METHOD TWO: SPREADING MY “PROCRASTINATION” TIMES THROUGHOUT THE DAY
On day four, I accepted that I live in the real world–meaning there will be days when I turn up to work tired, even if I do everything in my power to be as well-rested as possible. So I decided to switch the experiment to follow my natural tendencies and schedule “mini-procrastination” breaks between each tasks. Instead of waiting until noon and 3 p.m., I allowed myself 10 minutes between tasks to do whatever I want. I checked Facebook messages, tidied my desk, ordered prescriptions, and made weekend plans. I still took a break, but only for about half an hour. I found myself finishing my work earlier, and one day I even managed to do two extra tasks that weren’t on my to-do list for that day, hurray!
CONCLUSION: SCHEDULING PROCRASTINATION FORCED ME TO TAKE REGULAR BREAKS AND MADE ME MORE PRODUCTIVE
I was surprised by how much more on the ball I was with my work when I didn’t feel bad about “procrastinating.” In fact, I realized that I wasn’t scheduling procrastination, I was scheduling breaks. Guilt-free, mentally recharging breaks. And I fared better when I organized my breaks in 5- to 10-minute increments throughout the day, rather than assigning big chunks of time. After all, walking around when you have no errands to run or surfing the internet mindlessly for 30 minutes gets pretty boring.

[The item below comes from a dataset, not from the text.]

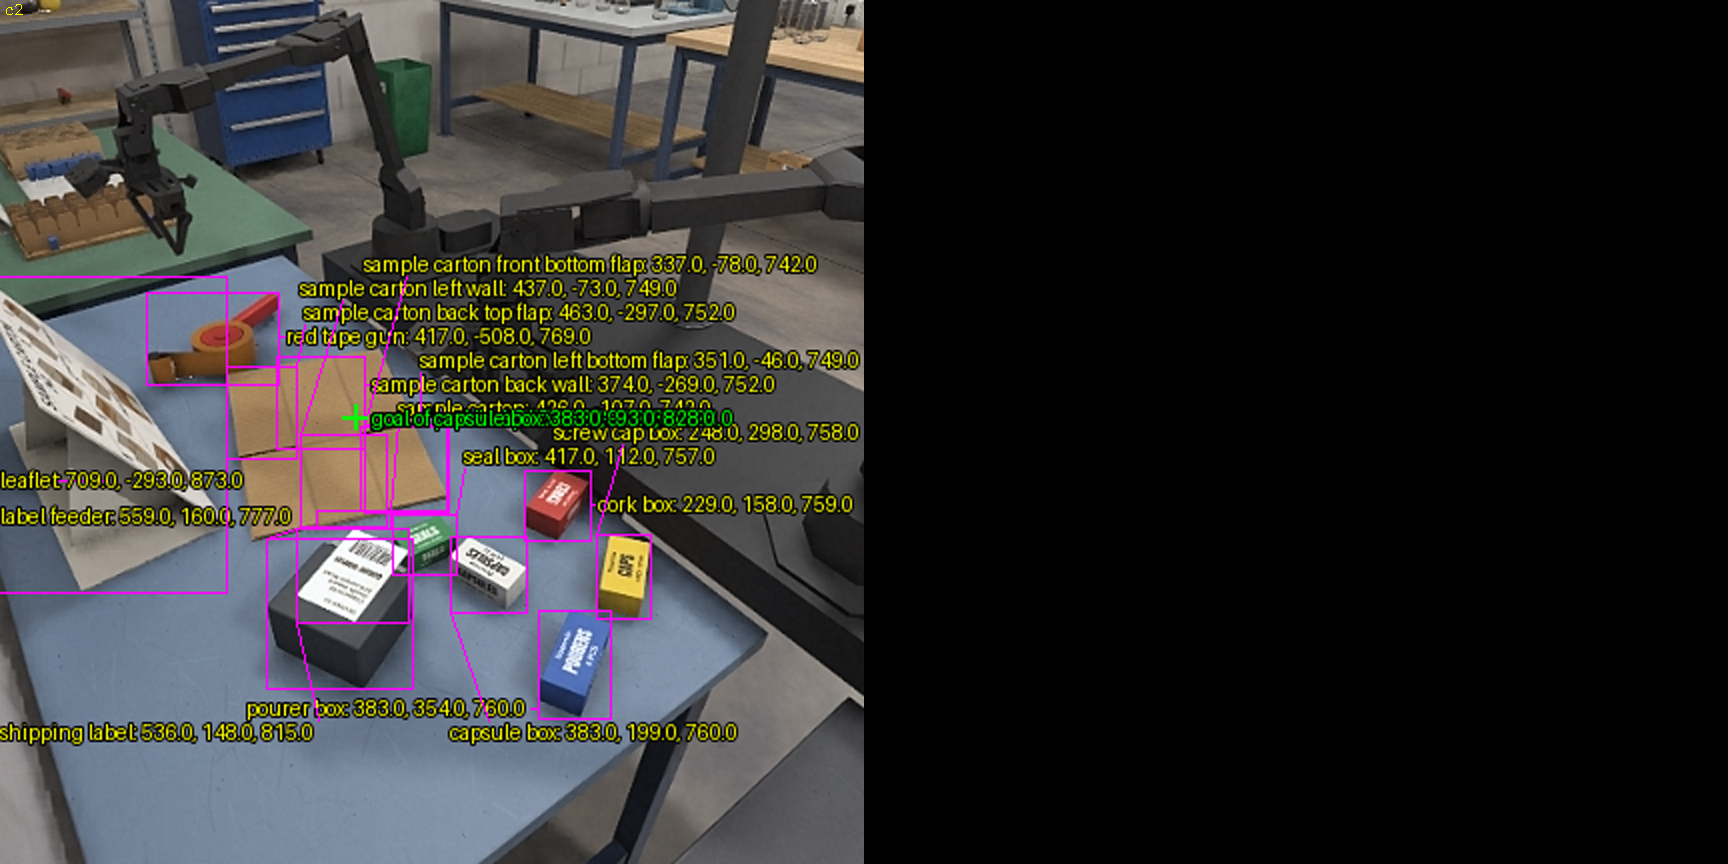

Yes, there were times when my five-minute Twitter break turned into 12 minutes. But there were also times when I seamlessly transitioned from one task to the next without feeling the need to procrastinate first. Duhigg was right, getting rid of the need to fight my urge to procrastinate freed up a lot of space and willpower in my brain–willpower I can use to do productive things like write this article and come up with story ideas.
I realized that being productive isn’t about stopping, or even “managing” procrastination, but about making time for it in my schedule and accepting that’s how I work best. After all, some of us are genetically disposed to procrastination. Rather than spend our blood, sweat, and tears fighting biology, we might as well make it work for us and save our energy for getting stuff done.